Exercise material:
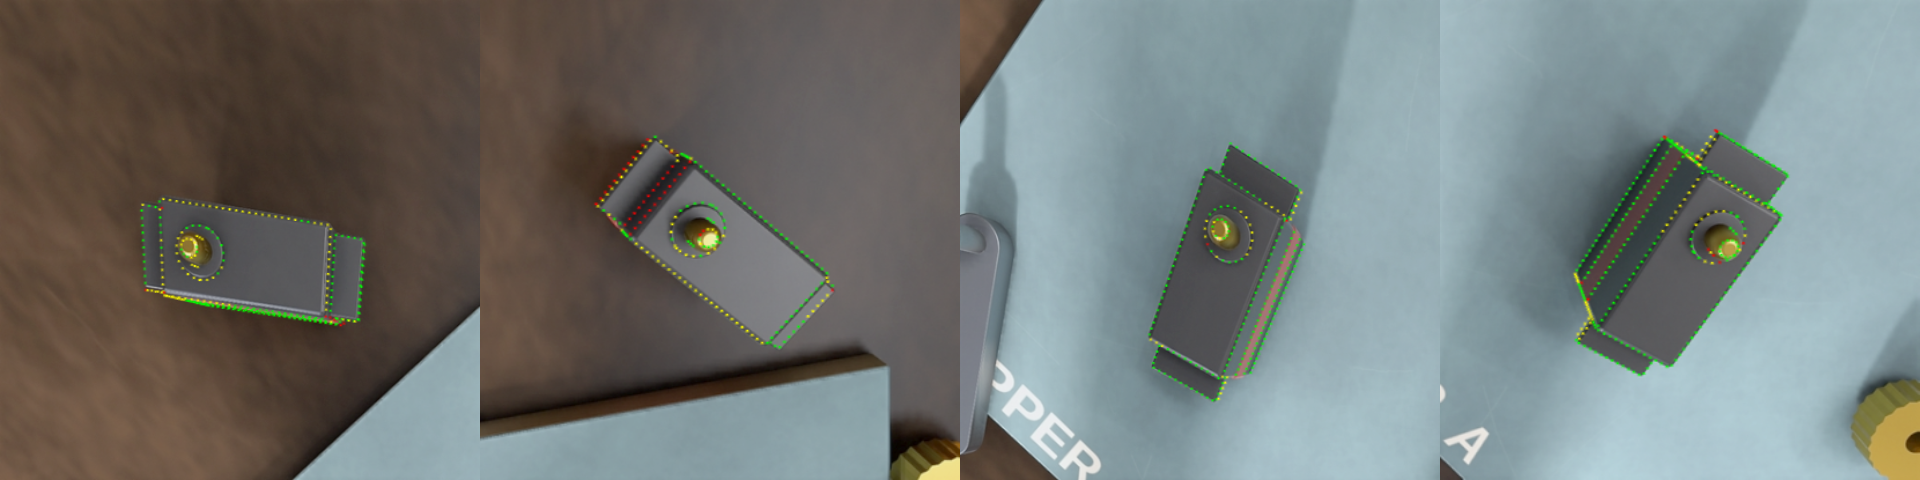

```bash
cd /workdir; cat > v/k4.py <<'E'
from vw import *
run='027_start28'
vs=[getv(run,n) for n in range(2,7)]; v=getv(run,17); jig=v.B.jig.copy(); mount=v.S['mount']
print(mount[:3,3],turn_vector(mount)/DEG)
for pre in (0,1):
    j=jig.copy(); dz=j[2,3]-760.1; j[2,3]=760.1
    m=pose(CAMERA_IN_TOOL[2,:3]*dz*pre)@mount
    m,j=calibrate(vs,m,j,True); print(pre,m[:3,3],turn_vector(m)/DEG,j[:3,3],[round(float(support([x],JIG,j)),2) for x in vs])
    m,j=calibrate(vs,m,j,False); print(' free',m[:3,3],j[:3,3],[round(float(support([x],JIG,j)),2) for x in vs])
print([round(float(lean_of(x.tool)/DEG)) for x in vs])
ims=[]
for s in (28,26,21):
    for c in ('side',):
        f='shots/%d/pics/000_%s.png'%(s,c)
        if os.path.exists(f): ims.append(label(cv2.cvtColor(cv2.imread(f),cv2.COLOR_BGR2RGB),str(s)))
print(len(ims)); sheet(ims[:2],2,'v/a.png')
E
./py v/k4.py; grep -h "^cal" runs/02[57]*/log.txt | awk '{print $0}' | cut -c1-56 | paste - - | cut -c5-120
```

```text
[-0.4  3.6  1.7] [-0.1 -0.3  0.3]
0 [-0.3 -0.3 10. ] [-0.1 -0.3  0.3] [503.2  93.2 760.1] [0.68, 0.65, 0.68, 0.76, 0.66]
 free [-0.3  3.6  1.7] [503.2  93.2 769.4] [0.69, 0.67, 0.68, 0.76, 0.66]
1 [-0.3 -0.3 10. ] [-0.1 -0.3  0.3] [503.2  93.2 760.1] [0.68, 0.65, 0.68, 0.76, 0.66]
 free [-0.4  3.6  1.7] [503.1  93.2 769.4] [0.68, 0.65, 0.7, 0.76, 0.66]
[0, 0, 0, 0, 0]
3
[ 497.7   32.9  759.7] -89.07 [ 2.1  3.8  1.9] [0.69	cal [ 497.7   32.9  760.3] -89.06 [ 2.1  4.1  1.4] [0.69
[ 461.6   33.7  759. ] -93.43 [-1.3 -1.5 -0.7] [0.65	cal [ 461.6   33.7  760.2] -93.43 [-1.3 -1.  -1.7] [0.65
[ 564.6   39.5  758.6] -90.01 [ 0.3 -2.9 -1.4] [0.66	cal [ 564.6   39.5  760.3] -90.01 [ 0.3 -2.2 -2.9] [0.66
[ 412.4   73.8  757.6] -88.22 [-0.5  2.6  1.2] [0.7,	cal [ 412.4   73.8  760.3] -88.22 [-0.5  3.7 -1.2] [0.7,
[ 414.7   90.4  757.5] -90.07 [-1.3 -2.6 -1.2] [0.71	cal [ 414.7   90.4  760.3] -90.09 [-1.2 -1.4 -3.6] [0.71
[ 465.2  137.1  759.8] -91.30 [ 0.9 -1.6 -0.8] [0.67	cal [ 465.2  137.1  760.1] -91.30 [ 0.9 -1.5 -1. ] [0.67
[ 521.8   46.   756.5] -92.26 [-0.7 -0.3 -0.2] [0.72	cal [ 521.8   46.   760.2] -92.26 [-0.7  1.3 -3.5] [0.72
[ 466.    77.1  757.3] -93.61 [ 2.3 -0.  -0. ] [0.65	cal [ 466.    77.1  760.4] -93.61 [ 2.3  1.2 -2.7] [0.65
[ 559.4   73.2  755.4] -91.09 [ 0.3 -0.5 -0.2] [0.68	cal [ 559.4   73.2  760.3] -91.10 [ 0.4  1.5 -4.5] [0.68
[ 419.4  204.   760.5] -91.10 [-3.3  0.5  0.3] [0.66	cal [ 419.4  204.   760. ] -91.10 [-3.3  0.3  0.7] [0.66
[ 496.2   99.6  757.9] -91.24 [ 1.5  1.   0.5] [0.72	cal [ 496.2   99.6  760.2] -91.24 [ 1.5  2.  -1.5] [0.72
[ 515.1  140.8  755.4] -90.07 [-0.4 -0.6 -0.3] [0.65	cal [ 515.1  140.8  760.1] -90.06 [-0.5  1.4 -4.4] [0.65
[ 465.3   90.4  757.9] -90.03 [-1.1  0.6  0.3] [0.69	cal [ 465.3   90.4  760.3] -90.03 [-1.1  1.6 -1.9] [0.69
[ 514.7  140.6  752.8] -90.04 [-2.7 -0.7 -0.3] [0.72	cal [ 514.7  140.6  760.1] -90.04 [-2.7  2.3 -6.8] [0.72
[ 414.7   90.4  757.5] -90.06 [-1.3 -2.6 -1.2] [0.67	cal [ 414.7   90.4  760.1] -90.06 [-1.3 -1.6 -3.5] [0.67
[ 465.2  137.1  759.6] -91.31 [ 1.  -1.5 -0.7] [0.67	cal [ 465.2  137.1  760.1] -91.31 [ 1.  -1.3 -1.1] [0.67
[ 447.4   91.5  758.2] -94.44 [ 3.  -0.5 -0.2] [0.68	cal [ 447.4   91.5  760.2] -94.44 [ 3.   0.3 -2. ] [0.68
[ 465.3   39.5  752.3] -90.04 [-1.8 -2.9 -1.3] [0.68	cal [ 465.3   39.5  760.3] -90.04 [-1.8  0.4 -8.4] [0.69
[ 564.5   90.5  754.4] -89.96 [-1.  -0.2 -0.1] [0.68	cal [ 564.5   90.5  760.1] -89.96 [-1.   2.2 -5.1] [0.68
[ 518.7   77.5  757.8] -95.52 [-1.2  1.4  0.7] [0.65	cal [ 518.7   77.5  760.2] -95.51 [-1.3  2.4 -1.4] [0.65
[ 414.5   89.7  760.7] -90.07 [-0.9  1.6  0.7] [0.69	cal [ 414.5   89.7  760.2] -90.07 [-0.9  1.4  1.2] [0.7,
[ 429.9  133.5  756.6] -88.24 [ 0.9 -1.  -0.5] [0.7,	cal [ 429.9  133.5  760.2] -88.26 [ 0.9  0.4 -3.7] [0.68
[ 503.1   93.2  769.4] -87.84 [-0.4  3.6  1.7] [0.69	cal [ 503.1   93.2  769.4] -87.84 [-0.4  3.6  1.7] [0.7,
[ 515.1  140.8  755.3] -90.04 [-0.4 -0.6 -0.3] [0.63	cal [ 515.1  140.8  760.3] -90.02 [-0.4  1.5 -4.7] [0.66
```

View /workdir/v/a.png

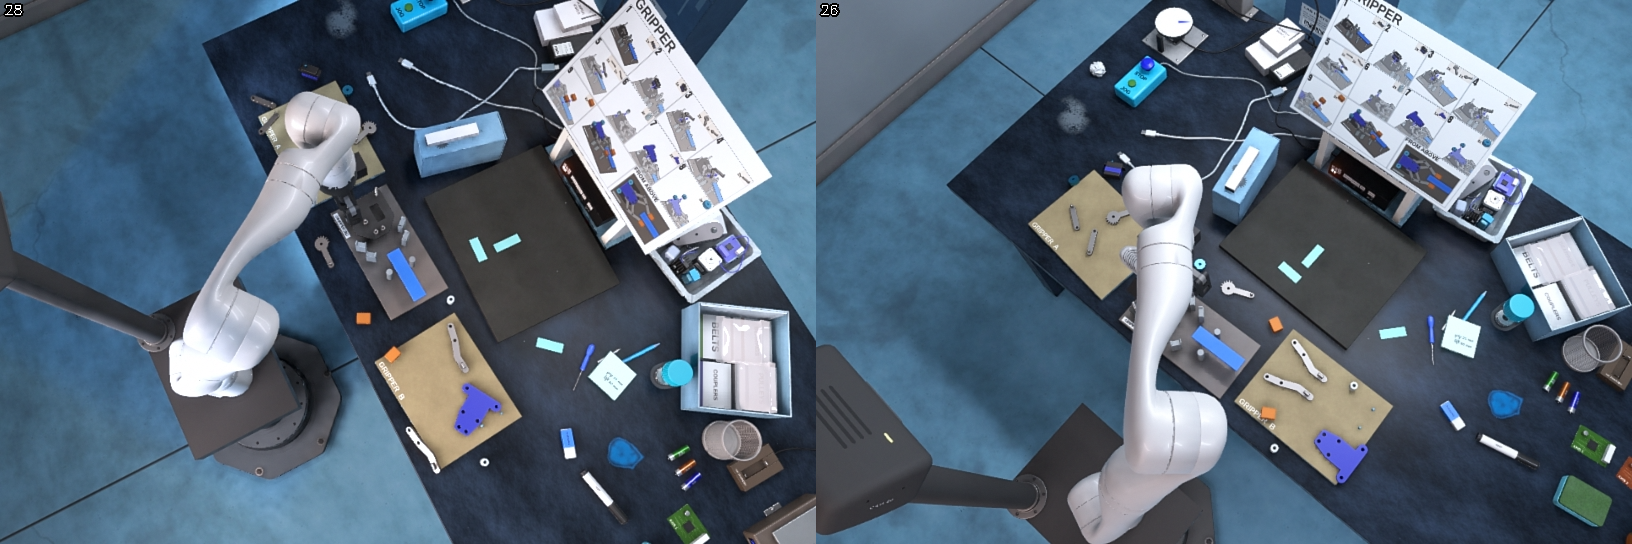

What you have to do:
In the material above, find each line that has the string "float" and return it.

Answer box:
    m,j=calibrate(vs,m,j,True); print(pre,m[:3,3],turn_vector(m)/DEG,j[:3,3],[round(float(support([x],JIG,j)),2) for x in vs])
    m,j=calibrate(vs,m,j,False); print(' free',m[:3,3],j[:3,3],[round(float(support([x],JIG,j)),2) for x in vs])
print([round(float(lean_of(x.tool)/DEG)) for x in vs])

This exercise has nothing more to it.